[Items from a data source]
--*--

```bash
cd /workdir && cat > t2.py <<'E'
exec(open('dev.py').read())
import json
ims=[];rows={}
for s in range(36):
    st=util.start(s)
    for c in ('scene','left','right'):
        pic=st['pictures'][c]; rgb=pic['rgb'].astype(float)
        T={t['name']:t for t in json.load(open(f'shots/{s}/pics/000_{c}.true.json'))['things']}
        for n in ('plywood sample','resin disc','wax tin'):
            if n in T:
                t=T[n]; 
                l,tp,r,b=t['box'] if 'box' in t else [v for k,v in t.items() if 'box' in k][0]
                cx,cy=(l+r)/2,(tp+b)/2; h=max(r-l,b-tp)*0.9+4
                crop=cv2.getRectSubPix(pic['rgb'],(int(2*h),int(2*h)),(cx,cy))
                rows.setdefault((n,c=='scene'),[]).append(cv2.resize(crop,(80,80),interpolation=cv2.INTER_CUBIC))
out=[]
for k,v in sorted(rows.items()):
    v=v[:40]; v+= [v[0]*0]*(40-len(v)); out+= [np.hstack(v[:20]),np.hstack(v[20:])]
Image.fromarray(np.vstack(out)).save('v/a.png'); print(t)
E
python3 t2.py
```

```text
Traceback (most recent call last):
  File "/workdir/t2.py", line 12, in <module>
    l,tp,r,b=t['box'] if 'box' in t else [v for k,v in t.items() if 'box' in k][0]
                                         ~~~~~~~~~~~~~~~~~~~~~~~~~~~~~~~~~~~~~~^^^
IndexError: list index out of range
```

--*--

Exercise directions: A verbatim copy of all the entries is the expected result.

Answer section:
```bash
cd /workdir && cat > t2.py <<'E'
exec(open('dev.py').read())
import json
ims=[];rows={}
for s in range(36):
    st=util.start(s)
    for c in ('scene','left','right'):
        pic=st['pictures'][c]; rgb=pic['rgb'].astype(float)
        T={t['name']:t for t in json.load(open(f'shots/{s}/pics/000_{c}.true.json'))['things']}
        for n in ('plywood sample','resin disc','wax tin'):
            if n in T:
                t=T[n]; 
                l,tp,r,b=t['box'] if 'box' in t else [v for k,v in t.items() if 'box' in k][0]
                cx,cy=(l+r)/2,(tp+b)/2; h=max(r-l,b-tp)*0.9+4
                crop=cv2.getRectSubPix(pic['rgb'],(int(2*h),int(2*h)),(cx,cy))
                rows.setdefault((n,c=='scene'),[]).append(cv2.resize(crop,(80,80),interpolation=cv2.INTER_CUBIC))
out=[]
for k,v in sorted(rows.items()):
    v=v[:40]; v+= [v[0]*0]*(40-len(v)); out+= [np.hstack(v[:20]),np.hstack(v[20:])]
Image.fromarray(np.vstack(out)).save('v/a.png'); print(t)
E
python3 t2.py
```

```text
Traceback (most recent call last):
  File "/workdir/t2.py", line 12, in <module>
    l,tp,r,b=t['box'] if 'box' in t else [v for k,v in t.items() if 'box' in k][0]
                                         ~~~~~~~~~~~~~~~~~~~~~~~~~~~~~~~~~~~~~~^^^
IndexError: list index out of range
```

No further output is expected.